Nigeria: ECOWAS court begins hearing in case challenging death row provisions in Nigeria's statute books

Abuja, Nigeria (PANA) - The Community Court of Justice, ECOWAS, will Tuesday begin hearing in a case brought by Nnenna Obi, a prisoner who has been on death row in Nigeria’s South-east Enugu State since 2005 challenging the provisions for mandatory death sentence in Nigeria’s statute books.

Nnenna is asking the court to hold that her conviction for murder by the High Court of Anambra State, South-east Nigeria, which was subsequently confirmed by appellate courts, violated her fundamental rights to life and dignity of human person guaranteed under sections 33 and 34 of the 1999 Nigerian constitution and Articles 4 and 5 of the
African Charter on Human and Peoples’ Rights to which the country is a signatory.

Specifically, Nnenna, who filed the case on behalf of other death row prisoners, is asking the ECOWAS court to declare that the provisions of death sentence in the laws of Nigeria are inconsistent with the provisions of the 1993 ECOWAS Revised Treaty, the International Covenant on Civil and Political Rights and other laws and treaty relating to the right to freedom from torture, cruel, inhuman and degrading treatment.
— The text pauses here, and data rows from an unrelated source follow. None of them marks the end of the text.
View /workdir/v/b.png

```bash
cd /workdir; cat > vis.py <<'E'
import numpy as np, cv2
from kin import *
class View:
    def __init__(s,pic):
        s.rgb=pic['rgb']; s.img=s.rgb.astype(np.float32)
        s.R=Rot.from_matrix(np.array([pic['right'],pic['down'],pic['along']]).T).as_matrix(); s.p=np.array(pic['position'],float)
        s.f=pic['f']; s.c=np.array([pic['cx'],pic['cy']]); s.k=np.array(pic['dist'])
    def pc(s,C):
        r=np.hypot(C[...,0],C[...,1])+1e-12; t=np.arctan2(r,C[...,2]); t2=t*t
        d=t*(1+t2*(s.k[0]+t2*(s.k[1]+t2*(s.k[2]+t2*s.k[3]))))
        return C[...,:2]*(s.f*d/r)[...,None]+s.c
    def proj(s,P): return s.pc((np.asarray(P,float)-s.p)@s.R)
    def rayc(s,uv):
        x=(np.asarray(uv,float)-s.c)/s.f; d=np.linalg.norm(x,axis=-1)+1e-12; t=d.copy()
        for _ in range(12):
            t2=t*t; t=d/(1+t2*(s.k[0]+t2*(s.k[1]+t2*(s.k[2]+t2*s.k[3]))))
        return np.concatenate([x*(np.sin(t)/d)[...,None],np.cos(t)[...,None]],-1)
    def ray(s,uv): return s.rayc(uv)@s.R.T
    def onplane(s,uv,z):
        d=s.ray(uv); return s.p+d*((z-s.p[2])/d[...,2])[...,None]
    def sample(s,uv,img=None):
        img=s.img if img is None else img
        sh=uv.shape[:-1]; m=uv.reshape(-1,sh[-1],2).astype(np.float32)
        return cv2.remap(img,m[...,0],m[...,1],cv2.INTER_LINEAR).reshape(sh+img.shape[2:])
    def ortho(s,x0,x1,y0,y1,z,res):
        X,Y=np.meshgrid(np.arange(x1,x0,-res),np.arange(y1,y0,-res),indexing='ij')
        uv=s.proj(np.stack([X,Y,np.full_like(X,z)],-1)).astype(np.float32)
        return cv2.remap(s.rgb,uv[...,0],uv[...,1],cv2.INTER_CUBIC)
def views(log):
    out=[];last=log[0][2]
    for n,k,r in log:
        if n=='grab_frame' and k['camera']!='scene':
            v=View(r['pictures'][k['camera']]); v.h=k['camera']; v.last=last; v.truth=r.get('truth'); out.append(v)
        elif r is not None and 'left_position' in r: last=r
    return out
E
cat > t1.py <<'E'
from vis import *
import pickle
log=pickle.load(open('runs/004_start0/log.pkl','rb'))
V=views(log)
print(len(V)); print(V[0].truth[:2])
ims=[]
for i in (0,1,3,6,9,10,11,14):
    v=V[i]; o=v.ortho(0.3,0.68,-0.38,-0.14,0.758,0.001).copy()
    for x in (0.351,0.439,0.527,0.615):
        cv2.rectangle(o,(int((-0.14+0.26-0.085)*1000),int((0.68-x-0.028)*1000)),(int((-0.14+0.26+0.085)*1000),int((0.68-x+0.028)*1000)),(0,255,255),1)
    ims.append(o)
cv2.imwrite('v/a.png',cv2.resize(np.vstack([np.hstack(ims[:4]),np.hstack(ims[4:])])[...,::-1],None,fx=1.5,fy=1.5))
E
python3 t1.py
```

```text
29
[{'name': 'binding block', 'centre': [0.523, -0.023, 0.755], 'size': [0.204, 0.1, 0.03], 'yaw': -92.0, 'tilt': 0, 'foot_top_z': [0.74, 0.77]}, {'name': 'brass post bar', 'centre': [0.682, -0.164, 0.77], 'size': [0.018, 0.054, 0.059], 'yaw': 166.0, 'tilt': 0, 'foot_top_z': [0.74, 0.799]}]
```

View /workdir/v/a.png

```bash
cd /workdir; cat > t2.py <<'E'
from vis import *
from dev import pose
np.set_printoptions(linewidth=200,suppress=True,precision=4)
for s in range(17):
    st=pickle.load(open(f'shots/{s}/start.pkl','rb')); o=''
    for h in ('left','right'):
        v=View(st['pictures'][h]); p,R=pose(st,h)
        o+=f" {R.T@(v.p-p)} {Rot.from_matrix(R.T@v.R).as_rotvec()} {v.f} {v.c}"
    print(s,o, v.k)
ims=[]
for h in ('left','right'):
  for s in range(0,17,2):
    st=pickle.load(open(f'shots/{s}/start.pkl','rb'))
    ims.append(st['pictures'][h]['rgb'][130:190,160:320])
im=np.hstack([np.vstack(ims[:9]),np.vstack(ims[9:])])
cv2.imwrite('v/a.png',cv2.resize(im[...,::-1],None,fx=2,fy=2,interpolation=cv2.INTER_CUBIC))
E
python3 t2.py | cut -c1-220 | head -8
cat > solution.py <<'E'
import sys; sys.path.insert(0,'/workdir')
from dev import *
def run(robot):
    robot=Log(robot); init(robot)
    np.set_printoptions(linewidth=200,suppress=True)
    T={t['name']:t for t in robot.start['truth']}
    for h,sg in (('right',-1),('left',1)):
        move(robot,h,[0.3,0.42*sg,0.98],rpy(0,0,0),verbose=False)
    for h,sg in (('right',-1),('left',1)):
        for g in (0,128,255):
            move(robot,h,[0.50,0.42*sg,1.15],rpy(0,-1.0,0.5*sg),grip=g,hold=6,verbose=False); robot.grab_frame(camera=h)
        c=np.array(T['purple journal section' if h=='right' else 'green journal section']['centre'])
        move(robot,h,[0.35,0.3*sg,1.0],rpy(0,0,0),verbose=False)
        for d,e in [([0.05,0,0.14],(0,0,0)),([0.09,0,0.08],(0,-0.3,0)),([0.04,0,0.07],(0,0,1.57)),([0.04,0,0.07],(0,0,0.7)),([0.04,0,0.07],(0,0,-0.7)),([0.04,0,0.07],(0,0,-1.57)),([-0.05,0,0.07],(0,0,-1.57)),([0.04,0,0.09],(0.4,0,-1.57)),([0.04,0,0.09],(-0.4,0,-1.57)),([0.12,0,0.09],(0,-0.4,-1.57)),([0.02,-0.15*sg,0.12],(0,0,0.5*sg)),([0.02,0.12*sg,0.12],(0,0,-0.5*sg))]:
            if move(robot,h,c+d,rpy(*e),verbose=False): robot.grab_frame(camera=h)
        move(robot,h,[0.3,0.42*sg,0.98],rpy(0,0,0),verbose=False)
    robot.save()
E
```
The plaintiff also wants a declaration that the provision of death sentence for anyone convicted of murder or armed robbery under the constitution and Nigeria’s criminal code were gross violations of her rights and those of other death row inmates as ECOWAS citizens.

She therefore wants the court to order Nigeria to amend, revise and alter in all its statute books at all levels the mandatory sentencing provisions of sentencing under section 319 of the Criminal Code and the relevant sections of the Robbery and Firearms Act, and replace them with provisions that allow the court the discretion of sentencing in all matters.

Moreover, she wants the court to direct the government to reconsider the sentences of the plaintiff and other death row inmates, who were sentenced under the mandatory sentencing provisions to allow the courts that sentenced them determine the appropriateness of their sentence and where necessary commute them to terms of imprisonment.